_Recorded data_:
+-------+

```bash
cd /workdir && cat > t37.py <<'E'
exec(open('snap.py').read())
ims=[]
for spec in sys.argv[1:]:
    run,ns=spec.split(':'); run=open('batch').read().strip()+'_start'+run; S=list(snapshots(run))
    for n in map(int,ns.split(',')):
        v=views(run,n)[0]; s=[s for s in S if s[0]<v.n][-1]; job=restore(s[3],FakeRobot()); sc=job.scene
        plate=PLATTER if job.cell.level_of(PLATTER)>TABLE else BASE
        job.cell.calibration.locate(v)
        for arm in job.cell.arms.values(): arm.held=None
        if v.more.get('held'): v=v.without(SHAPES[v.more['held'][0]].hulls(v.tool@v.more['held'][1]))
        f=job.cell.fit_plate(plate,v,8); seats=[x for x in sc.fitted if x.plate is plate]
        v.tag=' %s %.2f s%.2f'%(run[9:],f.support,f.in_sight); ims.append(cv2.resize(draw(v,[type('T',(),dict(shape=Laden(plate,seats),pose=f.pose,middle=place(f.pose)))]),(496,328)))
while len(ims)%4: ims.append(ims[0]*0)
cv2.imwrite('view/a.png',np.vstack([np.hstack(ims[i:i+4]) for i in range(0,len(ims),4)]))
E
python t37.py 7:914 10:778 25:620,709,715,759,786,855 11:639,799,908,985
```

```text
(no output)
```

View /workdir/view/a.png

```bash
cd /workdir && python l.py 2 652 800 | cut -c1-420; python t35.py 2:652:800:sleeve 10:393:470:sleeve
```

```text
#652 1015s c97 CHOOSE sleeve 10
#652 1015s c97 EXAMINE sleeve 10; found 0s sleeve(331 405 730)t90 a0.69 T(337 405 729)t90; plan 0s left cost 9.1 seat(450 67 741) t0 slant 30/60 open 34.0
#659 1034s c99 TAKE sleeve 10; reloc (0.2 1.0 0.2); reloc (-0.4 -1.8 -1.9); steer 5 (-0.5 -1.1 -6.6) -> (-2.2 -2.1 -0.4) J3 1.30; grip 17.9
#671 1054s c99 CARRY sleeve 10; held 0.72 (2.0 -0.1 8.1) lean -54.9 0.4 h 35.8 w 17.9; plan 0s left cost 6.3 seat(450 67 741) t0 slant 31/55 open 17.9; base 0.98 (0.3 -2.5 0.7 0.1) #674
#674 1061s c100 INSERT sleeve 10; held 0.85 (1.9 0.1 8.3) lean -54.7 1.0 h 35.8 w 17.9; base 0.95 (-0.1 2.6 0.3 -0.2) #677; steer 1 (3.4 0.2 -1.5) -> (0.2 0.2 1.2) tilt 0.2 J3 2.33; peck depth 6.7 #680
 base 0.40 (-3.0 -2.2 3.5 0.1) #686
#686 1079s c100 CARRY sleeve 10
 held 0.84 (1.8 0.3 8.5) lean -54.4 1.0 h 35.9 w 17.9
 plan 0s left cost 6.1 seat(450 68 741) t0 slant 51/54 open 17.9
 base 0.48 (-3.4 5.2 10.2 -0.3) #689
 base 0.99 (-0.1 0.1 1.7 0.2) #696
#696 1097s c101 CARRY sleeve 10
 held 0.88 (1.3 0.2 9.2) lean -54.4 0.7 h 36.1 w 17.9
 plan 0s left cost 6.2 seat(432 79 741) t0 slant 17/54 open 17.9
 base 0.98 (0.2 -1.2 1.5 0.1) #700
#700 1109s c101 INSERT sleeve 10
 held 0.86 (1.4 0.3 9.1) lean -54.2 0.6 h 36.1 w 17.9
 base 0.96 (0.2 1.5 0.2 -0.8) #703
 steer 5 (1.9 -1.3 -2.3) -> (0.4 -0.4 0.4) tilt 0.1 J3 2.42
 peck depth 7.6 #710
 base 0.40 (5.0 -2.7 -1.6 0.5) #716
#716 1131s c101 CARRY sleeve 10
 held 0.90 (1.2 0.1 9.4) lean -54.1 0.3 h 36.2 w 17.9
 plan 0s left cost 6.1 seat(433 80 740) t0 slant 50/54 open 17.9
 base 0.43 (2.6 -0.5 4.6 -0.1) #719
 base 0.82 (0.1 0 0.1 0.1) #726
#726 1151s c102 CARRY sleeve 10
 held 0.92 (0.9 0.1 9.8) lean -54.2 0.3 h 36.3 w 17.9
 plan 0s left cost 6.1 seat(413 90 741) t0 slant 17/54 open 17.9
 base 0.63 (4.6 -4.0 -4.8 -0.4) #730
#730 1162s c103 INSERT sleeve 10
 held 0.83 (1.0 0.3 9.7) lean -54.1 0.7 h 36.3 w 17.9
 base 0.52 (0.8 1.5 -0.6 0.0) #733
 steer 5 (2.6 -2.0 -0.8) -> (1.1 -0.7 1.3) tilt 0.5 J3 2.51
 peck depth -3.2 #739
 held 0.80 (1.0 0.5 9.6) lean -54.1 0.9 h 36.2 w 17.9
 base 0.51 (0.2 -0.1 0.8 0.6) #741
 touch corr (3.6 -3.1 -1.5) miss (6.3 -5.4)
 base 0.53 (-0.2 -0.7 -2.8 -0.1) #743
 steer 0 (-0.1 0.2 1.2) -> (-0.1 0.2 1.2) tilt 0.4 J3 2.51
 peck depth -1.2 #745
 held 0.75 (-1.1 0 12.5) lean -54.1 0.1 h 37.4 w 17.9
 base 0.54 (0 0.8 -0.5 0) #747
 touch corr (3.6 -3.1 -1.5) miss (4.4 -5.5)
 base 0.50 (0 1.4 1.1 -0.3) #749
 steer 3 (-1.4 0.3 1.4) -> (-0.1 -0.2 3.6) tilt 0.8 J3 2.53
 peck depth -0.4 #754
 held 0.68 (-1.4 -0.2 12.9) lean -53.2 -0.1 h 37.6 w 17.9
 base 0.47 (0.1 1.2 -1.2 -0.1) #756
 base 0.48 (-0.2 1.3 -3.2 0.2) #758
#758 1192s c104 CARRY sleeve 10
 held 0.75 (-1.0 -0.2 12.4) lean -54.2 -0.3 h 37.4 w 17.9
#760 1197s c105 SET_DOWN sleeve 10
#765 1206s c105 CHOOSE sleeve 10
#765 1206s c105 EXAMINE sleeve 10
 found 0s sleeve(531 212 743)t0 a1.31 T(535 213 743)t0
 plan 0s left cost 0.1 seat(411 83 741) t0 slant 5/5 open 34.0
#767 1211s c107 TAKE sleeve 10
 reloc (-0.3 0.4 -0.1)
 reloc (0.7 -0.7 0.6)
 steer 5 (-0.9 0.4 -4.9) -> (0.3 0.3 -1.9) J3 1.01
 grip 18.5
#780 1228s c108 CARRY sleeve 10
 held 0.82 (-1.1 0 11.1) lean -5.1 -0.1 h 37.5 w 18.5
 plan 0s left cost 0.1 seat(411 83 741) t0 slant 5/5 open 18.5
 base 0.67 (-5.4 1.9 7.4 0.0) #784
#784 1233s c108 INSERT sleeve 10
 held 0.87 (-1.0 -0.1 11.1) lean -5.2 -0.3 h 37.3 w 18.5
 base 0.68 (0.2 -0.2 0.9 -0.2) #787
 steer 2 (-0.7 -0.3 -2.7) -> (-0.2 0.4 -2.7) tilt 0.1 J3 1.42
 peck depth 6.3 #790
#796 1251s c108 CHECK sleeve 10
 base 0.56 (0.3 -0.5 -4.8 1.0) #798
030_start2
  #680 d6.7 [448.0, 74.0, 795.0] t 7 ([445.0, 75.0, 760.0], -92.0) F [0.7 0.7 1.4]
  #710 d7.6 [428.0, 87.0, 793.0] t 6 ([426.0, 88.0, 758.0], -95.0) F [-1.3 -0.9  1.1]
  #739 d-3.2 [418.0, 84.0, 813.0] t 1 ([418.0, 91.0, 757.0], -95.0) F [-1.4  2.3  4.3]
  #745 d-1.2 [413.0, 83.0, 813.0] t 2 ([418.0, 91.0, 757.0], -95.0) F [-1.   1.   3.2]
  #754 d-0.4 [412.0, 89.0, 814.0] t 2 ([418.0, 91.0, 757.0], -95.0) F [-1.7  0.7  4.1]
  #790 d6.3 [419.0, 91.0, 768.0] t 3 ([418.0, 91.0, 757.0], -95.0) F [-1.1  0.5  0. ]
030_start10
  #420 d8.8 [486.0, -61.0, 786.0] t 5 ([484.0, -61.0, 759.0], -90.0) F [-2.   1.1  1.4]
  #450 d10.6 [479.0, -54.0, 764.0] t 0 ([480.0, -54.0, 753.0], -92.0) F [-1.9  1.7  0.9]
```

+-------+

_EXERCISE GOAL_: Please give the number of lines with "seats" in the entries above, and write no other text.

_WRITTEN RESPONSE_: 2